La Cour suprême des États-Unis a permis à l’administration Trump de reprendre les raids d’immigration dans le sud de la Californie, accordant à une demande du ministère de la Justice de soulever l’ordonnance d’un juge fédéral restreignant les agents d’application de la loi d’utiliser la race, l’ethnicité ou la langue comme motif de suspicion. | Crédit photo: Eric Thayer / Reuters

La Cour suprême des États-Unis a de nouveau soutenu lundi l’approche dure du président Donald Trump à l’immigration, permettant aux agents fédéraux de procéder à des raids en Californie du Sud ciblant les gens pour expulser en fonction de leur race ou de leur langue.

Le tribunal a accordé une demande de ministère de la Justice à suspendre une ordonnance du juge fédéral à empêcher les agents de cesser ou de détenir des personnes sans “soupçon raisonnable”, ils sont dans le pays illégalement, en s’appuyant sur la race ou l’ethnicité, ou s’ils parlent espagnol ou anglais avec un accent, entre autres facteurs.

Les trois juges libéraux de la Cour suprême se sont publiquement dissidents de la décision, dirigeant des critiques pointées contre sa majorité conservatrice.

L’administration “a presque déclaré que tous les Latinos, les citoyens américains ou non, qui occupent des emplois à bas salaire sont un jeu équitable à tout moment, enlevés du travail et tenus jusqu’à ce qu’ils fournissent une preuve de leur statut juridique à la satisfaction des agents”, a écrit le juge Sotomayor dans l’avis dissident.

“Plutôt que de rester paresseusement pendant que nos libertés constitutionnelles sont perdues, je me dissipe”, a ajouté Sotomayor.

Le juge de district américain basé à Los Angeles, Maame Frimpong, a conclu le 11 juillet que les actions de l’administration Trump avaient probablement violé la protection du quatrième amendement de la Constitution américaine contre les perquisitions et convulsions déraisonnables.

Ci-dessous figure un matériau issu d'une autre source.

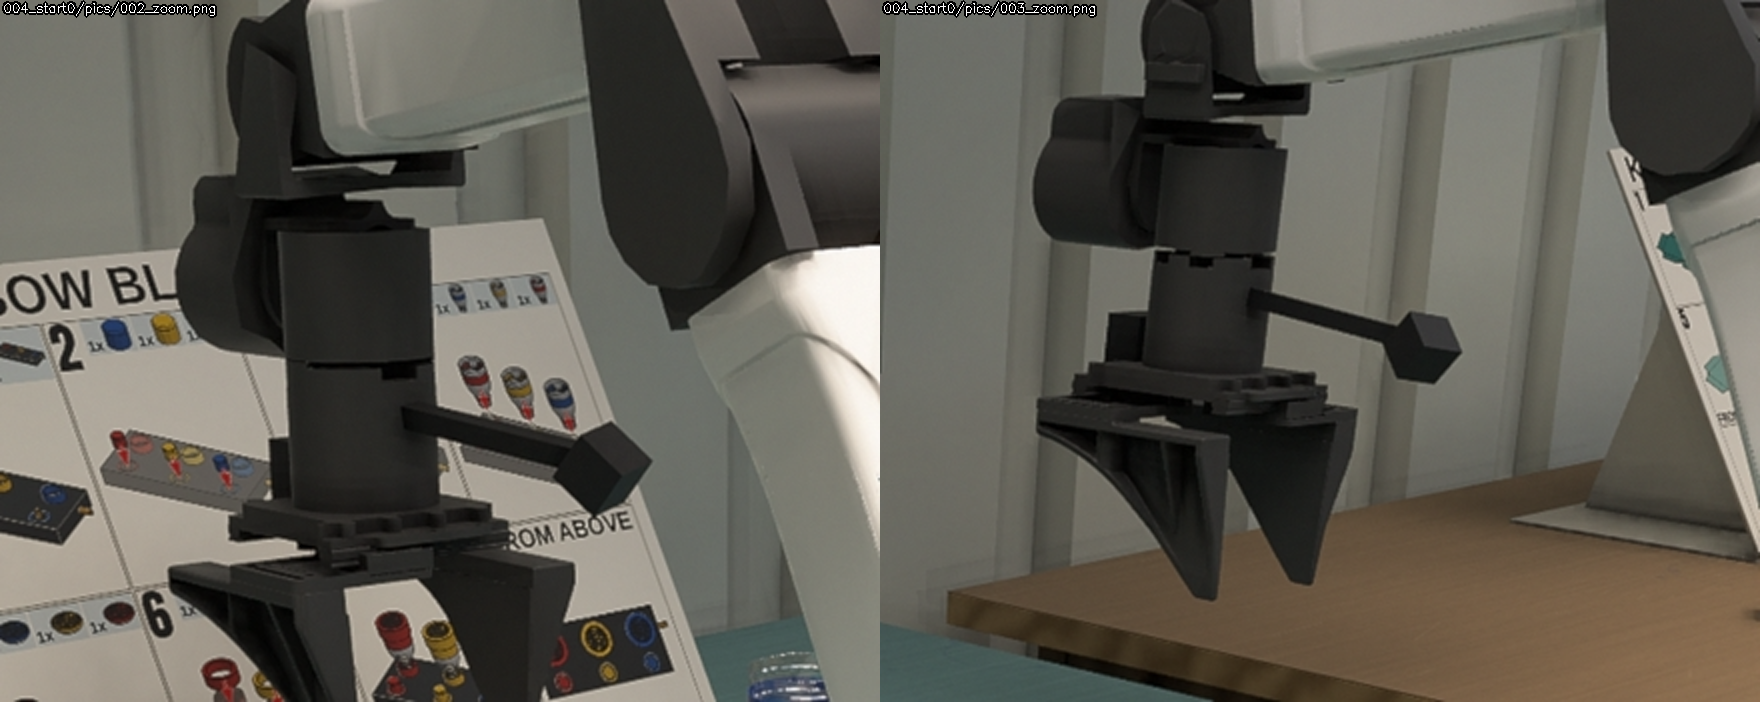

L’ordonnance du juge s’est appliquée à la juridiction de son tribunal couvrant une grande partie de la Californie du Sud.

L’ordonnance de la Cour suprême a été brève et émise sans aucune explication, une manière courante, elle gère les questions d’urgence, mais qui a généré une confusion devant les tribunaux inférieurs et les critiques de certains des juges eux-mêmes. Le tribunal a une majorité conservatrice 6-3.

Contrôlant lundi avec la décision, le juge conservateur Brett Kavanaugh a déclaré que “l’ethnicité apparente à elle seule ne peut pas fournir des soupçons raisonnables”, mais il peut s’agir d’un “facteur pertinent” lorsqu’il est examiné avec d’autres facteurs saillants “.

Kavanaugh a ajouté: “Si les officiers apprennent que l’individu qu’ils ont arrêté est un citoyen américain ou autrement légalement aux États-Unis, ils ont rapidement laissé partir l’individu.”

Dans un dossier écrit, le ministère de la Justice a défendu les personnes en ciblant les personnes utilisant un “profil raisonnablement large” dans une région où, selon l’administration, environ 10% des résidents se trouvent illégalement dans le pays.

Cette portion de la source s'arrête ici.